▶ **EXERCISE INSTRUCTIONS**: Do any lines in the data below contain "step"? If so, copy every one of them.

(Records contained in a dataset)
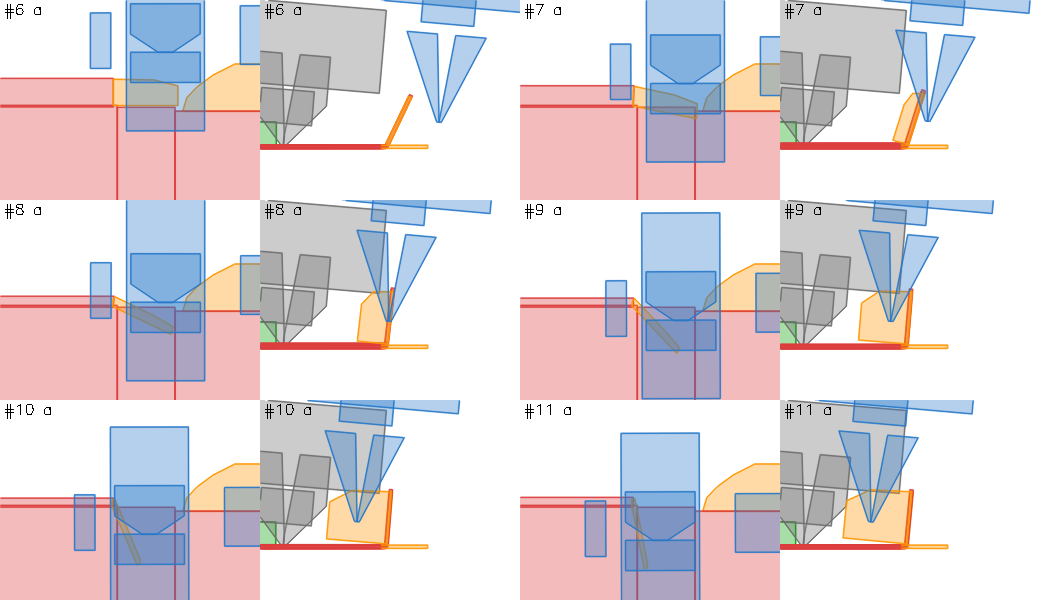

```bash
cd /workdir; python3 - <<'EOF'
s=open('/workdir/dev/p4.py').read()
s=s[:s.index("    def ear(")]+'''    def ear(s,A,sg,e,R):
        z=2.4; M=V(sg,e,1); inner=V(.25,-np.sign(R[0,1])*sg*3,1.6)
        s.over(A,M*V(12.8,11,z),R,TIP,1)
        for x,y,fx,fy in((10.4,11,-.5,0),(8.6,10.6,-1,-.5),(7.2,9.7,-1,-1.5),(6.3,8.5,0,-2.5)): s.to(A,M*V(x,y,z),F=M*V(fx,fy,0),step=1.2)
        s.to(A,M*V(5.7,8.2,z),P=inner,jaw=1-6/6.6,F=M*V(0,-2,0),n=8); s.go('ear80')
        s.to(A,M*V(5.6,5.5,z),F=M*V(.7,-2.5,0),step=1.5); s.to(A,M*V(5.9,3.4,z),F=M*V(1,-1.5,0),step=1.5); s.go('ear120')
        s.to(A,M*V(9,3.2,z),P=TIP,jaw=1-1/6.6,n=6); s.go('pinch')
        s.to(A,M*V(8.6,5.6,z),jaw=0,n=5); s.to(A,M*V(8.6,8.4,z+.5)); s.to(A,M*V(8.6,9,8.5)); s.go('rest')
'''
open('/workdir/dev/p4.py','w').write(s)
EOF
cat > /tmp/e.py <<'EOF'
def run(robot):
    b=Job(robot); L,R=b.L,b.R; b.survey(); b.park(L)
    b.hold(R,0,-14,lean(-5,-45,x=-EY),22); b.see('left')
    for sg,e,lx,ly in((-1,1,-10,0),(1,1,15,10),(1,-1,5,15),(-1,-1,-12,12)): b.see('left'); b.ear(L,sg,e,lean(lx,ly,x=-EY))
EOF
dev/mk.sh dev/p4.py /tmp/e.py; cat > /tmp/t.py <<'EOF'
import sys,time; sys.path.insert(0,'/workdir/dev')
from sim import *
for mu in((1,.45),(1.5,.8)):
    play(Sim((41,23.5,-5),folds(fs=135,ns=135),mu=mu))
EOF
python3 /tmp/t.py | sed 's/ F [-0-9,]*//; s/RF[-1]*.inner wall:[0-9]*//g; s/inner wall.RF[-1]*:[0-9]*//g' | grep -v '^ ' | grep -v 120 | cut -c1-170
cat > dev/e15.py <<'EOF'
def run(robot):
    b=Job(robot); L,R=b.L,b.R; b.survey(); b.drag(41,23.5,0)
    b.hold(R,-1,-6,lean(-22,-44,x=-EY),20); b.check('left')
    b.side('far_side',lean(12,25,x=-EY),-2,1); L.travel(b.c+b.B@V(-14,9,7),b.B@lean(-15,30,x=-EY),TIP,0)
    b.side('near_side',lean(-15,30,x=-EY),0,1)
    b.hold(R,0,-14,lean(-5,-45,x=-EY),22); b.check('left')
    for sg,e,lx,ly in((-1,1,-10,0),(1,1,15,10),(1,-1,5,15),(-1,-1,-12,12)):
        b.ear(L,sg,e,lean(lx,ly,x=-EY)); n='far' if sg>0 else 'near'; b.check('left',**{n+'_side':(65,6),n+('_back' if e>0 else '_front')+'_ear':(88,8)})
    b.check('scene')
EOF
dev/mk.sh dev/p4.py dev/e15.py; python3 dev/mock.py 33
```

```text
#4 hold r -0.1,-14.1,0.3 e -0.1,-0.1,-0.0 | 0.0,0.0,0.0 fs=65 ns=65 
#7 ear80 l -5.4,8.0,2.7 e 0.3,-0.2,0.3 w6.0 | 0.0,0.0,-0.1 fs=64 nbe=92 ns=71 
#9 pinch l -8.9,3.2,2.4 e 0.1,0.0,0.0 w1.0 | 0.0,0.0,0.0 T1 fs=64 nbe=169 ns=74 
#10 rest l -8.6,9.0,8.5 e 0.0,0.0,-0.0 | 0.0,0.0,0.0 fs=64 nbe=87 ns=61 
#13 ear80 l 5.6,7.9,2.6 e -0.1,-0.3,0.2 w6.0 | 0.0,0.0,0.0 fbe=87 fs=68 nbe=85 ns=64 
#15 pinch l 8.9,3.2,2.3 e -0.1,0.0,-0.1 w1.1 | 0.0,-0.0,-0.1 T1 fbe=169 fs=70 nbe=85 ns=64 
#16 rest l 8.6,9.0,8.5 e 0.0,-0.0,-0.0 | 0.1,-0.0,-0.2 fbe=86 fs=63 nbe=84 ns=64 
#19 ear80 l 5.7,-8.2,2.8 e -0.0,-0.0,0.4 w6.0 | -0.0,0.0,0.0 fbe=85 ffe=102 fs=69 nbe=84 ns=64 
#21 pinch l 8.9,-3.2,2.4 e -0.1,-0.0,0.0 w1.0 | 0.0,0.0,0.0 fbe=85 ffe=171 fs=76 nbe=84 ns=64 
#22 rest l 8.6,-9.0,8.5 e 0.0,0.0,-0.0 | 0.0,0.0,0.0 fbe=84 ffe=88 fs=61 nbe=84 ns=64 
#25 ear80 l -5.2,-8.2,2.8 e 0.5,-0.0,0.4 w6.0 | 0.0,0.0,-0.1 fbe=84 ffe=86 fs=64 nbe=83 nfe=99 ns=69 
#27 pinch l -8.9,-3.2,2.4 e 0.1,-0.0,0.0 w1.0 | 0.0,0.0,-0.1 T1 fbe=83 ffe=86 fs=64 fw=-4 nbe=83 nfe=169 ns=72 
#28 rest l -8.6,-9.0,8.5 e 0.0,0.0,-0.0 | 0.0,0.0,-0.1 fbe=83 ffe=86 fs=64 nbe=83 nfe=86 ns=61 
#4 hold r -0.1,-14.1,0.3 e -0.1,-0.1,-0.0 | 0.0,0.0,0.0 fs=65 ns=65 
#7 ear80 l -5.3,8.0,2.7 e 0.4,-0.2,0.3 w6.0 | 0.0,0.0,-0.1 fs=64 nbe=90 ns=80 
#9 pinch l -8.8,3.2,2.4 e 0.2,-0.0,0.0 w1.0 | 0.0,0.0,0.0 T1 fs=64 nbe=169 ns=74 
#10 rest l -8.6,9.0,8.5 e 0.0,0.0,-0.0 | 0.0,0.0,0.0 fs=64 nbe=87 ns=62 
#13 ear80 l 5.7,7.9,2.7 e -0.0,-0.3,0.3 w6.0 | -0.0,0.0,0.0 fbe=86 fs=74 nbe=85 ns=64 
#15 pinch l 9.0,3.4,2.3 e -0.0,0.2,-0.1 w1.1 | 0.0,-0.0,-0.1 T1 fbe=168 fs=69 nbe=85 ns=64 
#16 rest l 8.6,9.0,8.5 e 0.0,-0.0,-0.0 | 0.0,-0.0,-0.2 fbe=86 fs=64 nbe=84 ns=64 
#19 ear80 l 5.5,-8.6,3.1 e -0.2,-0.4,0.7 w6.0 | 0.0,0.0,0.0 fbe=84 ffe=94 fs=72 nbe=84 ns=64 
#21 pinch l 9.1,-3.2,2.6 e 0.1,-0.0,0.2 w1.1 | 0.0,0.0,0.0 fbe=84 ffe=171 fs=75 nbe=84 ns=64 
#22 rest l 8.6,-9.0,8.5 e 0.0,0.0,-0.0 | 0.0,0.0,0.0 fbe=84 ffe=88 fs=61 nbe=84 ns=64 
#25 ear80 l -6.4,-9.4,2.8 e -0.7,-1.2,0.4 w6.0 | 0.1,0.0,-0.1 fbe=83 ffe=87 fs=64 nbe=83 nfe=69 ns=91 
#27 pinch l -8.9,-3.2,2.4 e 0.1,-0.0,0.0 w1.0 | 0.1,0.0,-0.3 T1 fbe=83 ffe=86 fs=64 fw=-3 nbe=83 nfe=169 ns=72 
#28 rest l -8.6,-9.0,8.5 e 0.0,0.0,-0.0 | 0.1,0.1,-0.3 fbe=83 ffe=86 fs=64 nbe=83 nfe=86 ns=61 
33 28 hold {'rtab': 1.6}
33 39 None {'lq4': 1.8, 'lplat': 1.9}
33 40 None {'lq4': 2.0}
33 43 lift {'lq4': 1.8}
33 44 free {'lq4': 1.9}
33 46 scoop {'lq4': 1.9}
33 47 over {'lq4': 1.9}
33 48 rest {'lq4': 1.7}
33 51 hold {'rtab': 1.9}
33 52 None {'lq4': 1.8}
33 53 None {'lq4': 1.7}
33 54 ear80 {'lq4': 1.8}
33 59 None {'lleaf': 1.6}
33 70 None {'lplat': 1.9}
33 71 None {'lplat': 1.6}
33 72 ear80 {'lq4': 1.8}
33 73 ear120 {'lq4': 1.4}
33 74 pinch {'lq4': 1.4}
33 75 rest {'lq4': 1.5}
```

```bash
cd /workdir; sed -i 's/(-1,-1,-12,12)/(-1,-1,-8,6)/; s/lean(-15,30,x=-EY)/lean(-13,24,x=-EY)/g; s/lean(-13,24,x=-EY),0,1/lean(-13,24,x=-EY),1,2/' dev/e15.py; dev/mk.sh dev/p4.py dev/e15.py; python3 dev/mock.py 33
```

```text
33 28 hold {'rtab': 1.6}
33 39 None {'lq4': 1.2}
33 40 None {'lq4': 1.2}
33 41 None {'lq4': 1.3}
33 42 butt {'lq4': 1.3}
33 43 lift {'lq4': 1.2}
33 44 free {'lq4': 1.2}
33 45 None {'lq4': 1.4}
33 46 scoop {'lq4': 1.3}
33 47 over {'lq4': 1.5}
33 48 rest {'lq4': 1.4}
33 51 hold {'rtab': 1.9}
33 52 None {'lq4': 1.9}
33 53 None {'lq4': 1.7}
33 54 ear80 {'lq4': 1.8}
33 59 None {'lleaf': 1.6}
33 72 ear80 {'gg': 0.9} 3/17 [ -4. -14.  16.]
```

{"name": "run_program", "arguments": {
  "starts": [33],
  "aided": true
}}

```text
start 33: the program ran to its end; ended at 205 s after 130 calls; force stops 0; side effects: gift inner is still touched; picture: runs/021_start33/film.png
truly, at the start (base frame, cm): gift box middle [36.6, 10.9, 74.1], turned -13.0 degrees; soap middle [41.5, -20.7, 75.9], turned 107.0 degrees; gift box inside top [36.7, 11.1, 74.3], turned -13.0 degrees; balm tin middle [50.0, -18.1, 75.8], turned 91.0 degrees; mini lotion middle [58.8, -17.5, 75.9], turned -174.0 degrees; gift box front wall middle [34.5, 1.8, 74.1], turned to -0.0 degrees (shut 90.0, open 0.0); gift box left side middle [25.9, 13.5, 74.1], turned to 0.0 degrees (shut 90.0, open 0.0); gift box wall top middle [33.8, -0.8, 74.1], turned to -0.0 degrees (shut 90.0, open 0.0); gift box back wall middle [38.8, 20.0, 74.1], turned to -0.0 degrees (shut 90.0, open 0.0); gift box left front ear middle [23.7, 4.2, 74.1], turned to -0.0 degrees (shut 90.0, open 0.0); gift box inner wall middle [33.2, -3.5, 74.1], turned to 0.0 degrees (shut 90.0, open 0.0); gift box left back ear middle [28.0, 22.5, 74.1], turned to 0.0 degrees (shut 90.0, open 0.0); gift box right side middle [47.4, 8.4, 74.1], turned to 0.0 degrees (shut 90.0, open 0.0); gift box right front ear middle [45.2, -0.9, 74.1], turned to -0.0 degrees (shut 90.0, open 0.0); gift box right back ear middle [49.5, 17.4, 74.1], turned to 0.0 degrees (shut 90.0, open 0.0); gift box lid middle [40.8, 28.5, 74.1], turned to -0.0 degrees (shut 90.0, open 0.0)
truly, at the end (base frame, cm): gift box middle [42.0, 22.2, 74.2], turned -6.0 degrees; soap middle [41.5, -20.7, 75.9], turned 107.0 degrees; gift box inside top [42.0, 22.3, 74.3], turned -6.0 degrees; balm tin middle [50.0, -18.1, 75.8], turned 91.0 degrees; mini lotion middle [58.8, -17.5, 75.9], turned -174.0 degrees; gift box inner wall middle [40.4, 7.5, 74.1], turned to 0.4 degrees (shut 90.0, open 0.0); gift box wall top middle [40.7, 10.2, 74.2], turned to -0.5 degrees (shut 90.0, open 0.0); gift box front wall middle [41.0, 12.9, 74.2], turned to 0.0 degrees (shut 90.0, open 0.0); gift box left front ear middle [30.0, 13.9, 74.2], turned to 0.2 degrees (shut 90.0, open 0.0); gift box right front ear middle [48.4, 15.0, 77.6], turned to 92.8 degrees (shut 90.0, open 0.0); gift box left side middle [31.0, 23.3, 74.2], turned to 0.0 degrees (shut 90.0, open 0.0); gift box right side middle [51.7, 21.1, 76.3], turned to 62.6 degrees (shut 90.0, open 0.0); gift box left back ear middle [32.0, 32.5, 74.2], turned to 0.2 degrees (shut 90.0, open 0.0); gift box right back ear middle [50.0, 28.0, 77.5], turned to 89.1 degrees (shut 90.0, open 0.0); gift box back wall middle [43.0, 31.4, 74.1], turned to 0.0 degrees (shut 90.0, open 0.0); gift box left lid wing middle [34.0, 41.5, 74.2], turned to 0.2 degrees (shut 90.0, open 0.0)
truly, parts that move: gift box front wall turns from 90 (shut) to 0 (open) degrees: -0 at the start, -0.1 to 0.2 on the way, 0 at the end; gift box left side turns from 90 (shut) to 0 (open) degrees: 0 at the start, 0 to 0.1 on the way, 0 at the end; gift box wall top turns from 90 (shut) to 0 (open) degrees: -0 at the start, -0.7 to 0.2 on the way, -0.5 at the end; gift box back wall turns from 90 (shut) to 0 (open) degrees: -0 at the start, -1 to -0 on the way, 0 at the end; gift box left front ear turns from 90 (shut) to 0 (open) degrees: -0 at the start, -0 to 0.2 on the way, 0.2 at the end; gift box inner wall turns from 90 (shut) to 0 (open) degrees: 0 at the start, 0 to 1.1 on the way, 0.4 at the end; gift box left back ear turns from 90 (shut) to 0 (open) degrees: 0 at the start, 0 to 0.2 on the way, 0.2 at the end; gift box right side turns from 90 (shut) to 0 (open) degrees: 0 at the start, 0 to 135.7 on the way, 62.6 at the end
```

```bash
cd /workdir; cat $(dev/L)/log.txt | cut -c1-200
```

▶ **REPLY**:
        for x,y,fx,fy in((10.4,11,-.5,0),(8.6,10.6,-1,-.5),(7.2,9.7,-1,-1.5),(6.3,8.5,0,-2.5)): s.to(A,M*V(x,y,z),F=M*V(fx,fy,0),step=1.2)
        s.to(A,M*V(5.6,5.5,z),F=M*V(.7,-2.5,0),step=1.5); s.to(A,M*V(5.9,3.4,z),F=M*V(1,-1.5,0),step=1.5); s.go('ear120')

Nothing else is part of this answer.